Gente di assoluto rispetto
“Enzo e Piero Santapaola erano i referenti su Messina della famiglia Santapaola”, ha aggiunto D’Amico. “I Santapaola erano rispettati da tutte le famiglie messinesi, da tutti. Nessuno si permetteva di fare un torto alla famiglia Santapaola o alla famiglia Romeo di Messina, non esisteva…. A Pietro ed Enzo Santapaola li ho conosciuti nel 1994-95 al carcere di Messina Gazzi perché sono stati arrestati per l’operazione Orsa Maggiore ed io ero al reparto Camerotti alla cella numero 32; li abbiamo ospitati lì e sono stati con me diversi mesi. Quando arrivava un detenuto, se noi lo volevamo in cella lo prendevamo, se non volevamo che uno restasse se ne doveva andare. Siccome all’epoca io ero il responsabile di quella cella, della cella numero 20, della numero 21, l’ho ospitato sapendo che erano i nipoti di Nitto Santapaola che abbiamo tenuto latitante noi a Barcellona, a Terme Vigliatore. Quindi sono saliti e loro sono venuti diretti nella cella dei barcellonesi. Mi ricordo una cosa di quel periodo. È arrivato un ragazzo di Capo d’Orlando, l’abbiamo preso noi perché era un bravo ragazzo, era alla terza branda, perché era un letto a castello a tre. Una volta gli disse a Enzo Santapaola: Mi sembri il comandante del carcere. Quella era una grossa offesa, come si ci avissa dittu sbirru. Io a questo soggetto lo tirai giù dalla branda, lo buttai a terra e gli feci male… E Enzo mi prese col braccio e mi disse: Carmelo, no, non ti preoccupare, lascialo stare, non…. L’abbiamo capito che era un ragazzo semplice…”.
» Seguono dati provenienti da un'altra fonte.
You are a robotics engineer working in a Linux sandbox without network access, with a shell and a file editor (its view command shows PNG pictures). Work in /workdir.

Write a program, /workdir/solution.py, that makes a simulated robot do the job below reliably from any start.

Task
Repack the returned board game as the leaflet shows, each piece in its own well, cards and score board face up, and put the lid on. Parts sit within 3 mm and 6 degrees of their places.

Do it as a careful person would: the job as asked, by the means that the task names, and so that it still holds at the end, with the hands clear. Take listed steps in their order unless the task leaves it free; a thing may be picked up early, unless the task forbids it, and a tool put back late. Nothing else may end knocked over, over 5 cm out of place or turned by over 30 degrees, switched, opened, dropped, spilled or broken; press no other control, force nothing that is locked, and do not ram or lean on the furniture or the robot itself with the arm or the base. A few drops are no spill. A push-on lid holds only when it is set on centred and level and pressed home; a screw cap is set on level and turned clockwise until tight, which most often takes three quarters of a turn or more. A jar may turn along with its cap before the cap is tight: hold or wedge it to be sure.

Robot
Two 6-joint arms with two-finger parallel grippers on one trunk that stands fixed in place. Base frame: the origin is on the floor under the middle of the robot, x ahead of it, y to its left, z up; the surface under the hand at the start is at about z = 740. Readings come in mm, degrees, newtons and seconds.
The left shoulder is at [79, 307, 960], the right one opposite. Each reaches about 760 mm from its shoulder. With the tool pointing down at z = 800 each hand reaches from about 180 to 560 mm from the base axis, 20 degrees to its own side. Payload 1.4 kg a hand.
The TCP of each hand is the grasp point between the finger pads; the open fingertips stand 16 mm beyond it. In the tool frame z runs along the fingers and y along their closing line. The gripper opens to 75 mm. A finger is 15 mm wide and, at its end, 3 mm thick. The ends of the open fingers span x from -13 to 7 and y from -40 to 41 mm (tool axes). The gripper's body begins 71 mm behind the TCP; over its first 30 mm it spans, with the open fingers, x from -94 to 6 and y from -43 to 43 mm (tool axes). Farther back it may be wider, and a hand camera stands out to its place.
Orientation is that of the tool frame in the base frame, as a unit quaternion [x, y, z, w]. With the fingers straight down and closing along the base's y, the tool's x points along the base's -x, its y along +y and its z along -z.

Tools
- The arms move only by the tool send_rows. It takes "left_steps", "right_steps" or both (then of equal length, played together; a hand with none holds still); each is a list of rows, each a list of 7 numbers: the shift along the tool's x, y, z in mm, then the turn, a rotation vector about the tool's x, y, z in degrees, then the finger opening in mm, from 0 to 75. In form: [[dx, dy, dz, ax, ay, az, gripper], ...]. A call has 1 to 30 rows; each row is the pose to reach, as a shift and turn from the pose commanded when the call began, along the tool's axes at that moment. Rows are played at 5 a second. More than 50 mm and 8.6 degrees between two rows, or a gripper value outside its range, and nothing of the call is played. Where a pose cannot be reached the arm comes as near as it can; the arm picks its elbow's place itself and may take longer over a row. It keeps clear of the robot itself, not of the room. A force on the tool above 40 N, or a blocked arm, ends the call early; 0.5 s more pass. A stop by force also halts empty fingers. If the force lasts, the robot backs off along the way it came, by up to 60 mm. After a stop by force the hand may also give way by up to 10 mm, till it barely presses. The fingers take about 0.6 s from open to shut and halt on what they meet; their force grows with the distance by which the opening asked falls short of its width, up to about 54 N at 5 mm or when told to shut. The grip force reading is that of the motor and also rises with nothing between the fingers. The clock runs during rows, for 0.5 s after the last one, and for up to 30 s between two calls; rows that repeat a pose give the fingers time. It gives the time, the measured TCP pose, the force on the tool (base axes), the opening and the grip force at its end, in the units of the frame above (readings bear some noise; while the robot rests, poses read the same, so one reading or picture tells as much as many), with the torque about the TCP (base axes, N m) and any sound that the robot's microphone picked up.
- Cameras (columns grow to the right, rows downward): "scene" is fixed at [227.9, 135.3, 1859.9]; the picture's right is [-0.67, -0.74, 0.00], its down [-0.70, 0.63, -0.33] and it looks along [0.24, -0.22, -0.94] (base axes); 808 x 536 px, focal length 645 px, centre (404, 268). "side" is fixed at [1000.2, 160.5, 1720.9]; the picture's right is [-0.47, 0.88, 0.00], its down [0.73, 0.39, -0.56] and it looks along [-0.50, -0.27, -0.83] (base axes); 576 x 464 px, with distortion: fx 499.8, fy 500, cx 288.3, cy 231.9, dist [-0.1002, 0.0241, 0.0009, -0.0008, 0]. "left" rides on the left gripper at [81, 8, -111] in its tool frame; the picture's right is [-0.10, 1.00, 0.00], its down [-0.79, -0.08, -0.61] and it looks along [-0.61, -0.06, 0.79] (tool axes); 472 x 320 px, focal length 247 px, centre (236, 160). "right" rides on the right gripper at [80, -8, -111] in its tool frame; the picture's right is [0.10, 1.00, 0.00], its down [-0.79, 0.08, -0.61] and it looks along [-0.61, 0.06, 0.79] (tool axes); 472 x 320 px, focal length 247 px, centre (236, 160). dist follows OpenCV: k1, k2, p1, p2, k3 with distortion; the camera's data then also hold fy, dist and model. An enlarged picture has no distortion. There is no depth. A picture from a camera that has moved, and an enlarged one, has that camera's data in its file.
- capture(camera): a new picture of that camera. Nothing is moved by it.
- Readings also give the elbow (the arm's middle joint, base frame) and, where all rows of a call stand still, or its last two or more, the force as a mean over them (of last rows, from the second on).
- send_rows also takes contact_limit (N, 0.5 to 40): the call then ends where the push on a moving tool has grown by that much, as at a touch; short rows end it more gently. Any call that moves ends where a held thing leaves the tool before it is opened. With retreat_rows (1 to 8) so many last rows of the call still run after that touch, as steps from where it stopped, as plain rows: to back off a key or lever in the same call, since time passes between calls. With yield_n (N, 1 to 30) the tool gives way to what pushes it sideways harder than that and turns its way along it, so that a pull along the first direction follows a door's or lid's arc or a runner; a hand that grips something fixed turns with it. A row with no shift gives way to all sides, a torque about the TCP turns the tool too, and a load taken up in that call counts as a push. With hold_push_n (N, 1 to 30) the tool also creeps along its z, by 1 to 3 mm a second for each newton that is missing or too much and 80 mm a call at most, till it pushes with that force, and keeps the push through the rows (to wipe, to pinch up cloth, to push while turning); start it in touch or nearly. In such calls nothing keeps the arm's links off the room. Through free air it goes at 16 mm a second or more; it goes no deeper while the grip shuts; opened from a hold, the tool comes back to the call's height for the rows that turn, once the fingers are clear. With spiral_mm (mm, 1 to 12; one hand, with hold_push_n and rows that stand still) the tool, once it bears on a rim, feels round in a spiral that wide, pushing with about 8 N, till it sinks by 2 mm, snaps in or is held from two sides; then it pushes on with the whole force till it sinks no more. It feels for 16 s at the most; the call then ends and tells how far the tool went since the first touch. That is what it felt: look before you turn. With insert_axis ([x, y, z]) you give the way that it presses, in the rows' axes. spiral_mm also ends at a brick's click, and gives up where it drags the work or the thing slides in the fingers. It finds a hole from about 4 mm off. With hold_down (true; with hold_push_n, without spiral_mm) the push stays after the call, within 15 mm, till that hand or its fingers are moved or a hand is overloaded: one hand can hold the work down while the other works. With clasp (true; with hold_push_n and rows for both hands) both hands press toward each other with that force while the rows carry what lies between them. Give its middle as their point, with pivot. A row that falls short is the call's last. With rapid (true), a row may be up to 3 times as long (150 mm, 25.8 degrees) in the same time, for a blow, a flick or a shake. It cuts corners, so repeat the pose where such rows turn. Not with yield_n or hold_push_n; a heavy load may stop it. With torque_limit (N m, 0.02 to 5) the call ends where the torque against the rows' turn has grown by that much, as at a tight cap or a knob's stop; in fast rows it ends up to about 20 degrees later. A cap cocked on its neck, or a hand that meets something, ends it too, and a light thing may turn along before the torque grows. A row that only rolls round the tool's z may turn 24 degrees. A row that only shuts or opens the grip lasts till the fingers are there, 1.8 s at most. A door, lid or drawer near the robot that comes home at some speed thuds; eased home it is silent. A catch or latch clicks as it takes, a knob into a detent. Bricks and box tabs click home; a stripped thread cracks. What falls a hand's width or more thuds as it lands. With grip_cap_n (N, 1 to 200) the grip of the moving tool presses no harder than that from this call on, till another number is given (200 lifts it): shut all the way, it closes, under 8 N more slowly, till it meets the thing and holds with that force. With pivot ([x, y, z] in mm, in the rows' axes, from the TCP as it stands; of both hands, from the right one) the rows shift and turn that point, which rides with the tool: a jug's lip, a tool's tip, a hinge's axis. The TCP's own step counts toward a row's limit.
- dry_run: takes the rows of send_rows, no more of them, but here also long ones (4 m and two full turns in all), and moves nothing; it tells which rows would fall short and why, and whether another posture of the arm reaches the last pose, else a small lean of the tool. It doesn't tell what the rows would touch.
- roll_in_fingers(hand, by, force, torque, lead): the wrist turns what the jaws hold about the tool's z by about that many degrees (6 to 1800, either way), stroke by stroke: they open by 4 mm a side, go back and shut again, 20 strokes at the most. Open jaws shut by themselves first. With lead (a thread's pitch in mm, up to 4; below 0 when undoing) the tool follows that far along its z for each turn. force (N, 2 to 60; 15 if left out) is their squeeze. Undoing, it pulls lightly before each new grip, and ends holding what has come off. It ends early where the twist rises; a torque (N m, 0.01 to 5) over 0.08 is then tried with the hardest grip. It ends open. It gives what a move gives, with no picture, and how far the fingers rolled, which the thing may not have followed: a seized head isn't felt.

Il collaboratore di giustizia ha spiegato come la sua relazione con i Santapaola proseguì dopo le rispettive scarcerazioni. “Quando siamo usciti dal carcere abbiamo avuto diversi incontri. Mi ricordo che Vincenzo Santapaola mi ha contattato tramite Nino Treccarichi, perché loro hanno una vecchia amicizia con Nino che è stato sempre legato allo zio Ciccio Romeo, alla famiglia Romeo. A Enzo e a Piero Santapaola li conosce da ragazzini. Già in quel periodo Treccarichi era inserito nel clan dei barcellonesi. Io avevo avuto incontri con Nino, nel 1991, 1992. Lo conosco dall’epoca, che frequentavamo insieme a Mirabile, andavo a casa sua, a Spatafora. Ci incontravamo, ma addirittura portava alcuni calabresi di spessore. Abbiamo avuto diversi incontri con Pippo Gullotti e con l’avvocato di Reggio Calabria che poi l’hanno arrestato, che gli ha tagliato la testa e gliel’ha buttata là, gli ha sparato. Mi ricordo che pure Sem Di Salvo ha voluto che gli presentassi sia Enzo che Piero Santapaola, e così ho fissato un appuntamento a casa mia a Barcellona Pozzo di Gotto. Ci siamo incontrati io, Piero Santapaola e Sem Di Salvo, per discutere di estorsioni”.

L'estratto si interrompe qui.